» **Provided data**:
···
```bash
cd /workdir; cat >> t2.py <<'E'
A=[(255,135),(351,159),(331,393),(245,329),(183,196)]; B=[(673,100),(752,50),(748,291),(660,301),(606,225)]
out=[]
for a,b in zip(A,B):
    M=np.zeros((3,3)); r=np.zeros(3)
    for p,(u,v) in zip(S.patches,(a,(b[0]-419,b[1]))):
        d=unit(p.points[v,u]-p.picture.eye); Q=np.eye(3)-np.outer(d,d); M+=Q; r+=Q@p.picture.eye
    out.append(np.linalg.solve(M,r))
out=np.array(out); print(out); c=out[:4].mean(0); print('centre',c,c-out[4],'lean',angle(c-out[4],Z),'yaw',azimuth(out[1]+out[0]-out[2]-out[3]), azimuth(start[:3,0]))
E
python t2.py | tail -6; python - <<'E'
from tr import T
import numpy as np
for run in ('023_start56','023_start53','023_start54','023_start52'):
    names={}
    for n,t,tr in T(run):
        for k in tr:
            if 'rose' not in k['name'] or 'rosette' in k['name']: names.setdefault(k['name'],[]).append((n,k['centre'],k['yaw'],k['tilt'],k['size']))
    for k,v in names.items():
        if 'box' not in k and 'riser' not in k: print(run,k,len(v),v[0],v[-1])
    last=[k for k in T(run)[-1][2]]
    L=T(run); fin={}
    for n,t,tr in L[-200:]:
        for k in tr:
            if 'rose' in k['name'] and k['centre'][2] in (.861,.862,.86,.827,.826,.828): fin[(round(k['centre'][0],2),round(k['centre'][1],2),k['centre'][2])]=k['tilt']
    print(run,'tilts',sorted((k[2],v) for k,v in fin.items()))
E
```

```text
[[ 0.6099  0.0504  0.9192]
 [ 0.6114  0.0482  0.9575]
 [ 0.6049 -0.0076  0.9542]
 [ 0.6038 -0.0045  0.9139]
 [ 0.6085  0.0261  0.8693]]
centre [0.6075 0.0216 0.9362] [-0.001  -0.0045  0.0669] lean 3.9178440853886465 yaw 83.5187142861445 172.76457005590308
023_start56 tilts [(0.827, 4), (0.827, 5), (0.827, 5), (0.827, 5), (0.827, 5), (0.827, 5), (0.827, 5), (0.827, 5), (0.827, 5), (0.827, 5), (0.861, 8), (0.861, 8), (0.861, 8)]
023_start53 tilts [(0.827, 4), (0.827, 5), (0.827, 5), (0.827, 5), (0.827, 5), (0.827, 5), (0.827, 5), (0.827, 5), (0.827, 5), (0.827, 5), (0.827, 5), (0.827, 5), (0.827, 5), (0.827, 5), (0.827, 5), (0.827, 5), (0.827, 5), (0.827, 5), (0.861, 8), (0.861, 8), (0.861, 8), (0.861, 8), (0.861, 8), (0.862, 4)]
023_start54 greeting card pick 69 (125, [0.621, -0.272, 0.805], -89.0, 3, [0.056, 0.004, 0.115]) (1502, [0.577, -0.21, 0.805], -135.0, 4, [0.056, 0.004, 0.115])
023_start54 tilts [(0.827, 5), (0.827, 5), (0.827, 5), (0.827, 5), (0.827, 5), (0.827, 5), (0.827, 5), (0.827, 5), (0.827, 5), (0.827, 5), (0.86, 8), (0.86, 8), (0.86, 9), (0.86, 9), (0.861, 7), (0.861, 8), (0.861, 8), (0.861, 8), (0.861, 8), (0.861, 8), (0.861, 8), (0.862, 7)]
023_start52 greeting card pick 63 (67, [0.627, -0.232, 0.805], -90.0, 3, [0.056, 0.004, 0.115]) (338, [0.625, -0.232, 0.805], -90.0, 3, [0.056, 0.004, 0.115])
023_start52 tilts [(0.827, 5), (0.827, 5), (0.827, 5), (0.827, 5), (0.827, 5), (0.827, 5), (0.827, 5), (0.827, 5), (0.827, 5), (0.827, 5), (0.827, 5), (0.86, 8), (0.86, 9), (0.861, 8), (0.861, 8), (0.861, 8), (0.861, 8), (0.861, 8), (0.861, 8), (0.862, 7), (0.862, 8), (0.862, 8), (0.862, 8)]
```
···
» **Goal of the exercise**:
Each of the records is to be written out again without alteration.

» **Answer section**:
```bash
cd /workdir; cat >> t2.py <<'E'
A=[(255,135),(351,159),(331,393),(245,329),(183,196)]; B=[(673,100),(752,50),(748,291),(660,301),(606,225)]
out=[]
for a,b in zip(A,B):
    M=np.zeros((3,3)); r=np.zeros(3)
    for p,(u,v) in zip(S.patches,(a,(b[0]-419,b[1]))):
        d=unit(p.points[v,u]-p.picture.eye); Q=np.eye(3)-np.outer(d,d); M+=Q; r+=Q@p.picture.eye
    out.append(np.linalg.solve(M,r))
out=np.array(out); print(out); c=out[:4].mean(0); print('centre',c,c-out[4],'lean',angle(c-out[4],Z),'yaw',azimuth(out[1]+out[0]-out[2]-out[3]), azimuth(start[:3,0]))
E
python t2.py | tail -6; python - <<'E'
from tr import T
import numpy as np
for run in ('023_start56','023_start53','023_start54','023_start52'):
    names={}
    for n,t,tr in T(run):
        for k in tr:
            if 'rose' not in k['name'] or 'rosette' in k['name']: names.setdefault(k['name'],[]).append((n,k['centre'],k['yaw'],k['tilt'],k['size']))
    for k,v in names.items():
        if 'box' not in k and 'riser' not in k: print(run,k,len(v),v[0],v[-1])
    last=[k for k in T(run)[-1][2]]
    L=T(run); fin={}
    for n,t,tr in L[-200:]:
        for k in tr:
            if 'rose' in k['name'] and k['centre'][2] in (.861,.862,.86,.827,.826,.828): fin[(round(k['centre'][0],2),round(k['centre'][1],2),k['centre'][2])]=k['tilt']
    print(run,'tilts',sorted((k[2],v) for k,v in fin.items()))
E
```

```text
[[ 0.6099  0.0504  0.9192]
 [ 0.6114  0.0482  0.9575]
 [ 0.6049 -0.0076  0.9542]
 [ 0.6038 -0.0045  0.9139]
 [ 0.6085  0.0261  0.8693]]
centre [0.6075 0.0216 0.9362] [-0.001  -0.0045  0.0669] lean 3.9178440853886465 yaw 83.5187142861445 172.76457005590308
023_start56 tilts [(0.827, 4), (0.827, 5), (0.827, 5), (0.827, 5), (0.827, 5), (0.827, 5), (0.827, 5), (0.827, 5), (0.827, 5), (0.827, 5), (0.861, 8), (0.861, 8), (0.861, 8)]
023_start53 tilts [(0.827, 4), (0.827, 5), (0.827, 5), (0.827, 5), (0.827, 5), (0.827, 5), (0.827, 5), (0.827, 5), (0.827, 5), (0.827, 5), (0.827, 5), (0.827, 5), (0.827, 5), (0.827, 5), (0.827, 5), (0.827, 5), (0.827, 5), (0.827, 5), (0.861, 8), (0.861, 8), (0.861, 8), (0.861, 8), (0.861, 8), (0.862, 4)]
023_start54 greeting card pick 69 (125, [0.621, -0.272, 0.805], -89.0, 3, [0.056, 0.004, 0.115]) (1502, [0.577, -0.21, 0.805], -135.0, 4, [0.056, 0.004, 0.115])
023_start54 tilts [(0.827, 5), (0.827, 5), (0.827, 5), (0.827, 5), (0.827, 5), (0.827, 5), (0.827, 5), (0.827, 5), (0.827, 5), (0.827, 5), (0.86, 8), (0.86, 8), (0.86, 9), (0.86, 9), (0.861, 7), (0.861, 8), (0.861, 8), (0.861, 8), (0.861, 8), (0.861, 8), (0.861, 8), (0.862, 7)]
023_start52 greeting card pick 63 (67, [0.627, -0.232, 0.805], -90.0, 3, [0.056, 0.004, 0.115]) (338, [0.625, -0.232, 0.805], -90.0, 3, [0.056, 0.004, 0.115])
023_start52 tilts [(0.827, 5), (0.827, 5), (0.827, 5), (0.827, 5), (0.827, 5), (0.827, 5), (0.827, 5), (0.827, 5), (0.827, 5), (0.827, 5), (0.827, 5), (0.86, 8), (0.86, 9), (0.861, 8), (0.861, 8), (0.861, 8), (0.861, 8), (0.861, 8), (0.861, 8), (0.862, 7), (0.862, 8), (0.862, 8), (0.862, 8)]
```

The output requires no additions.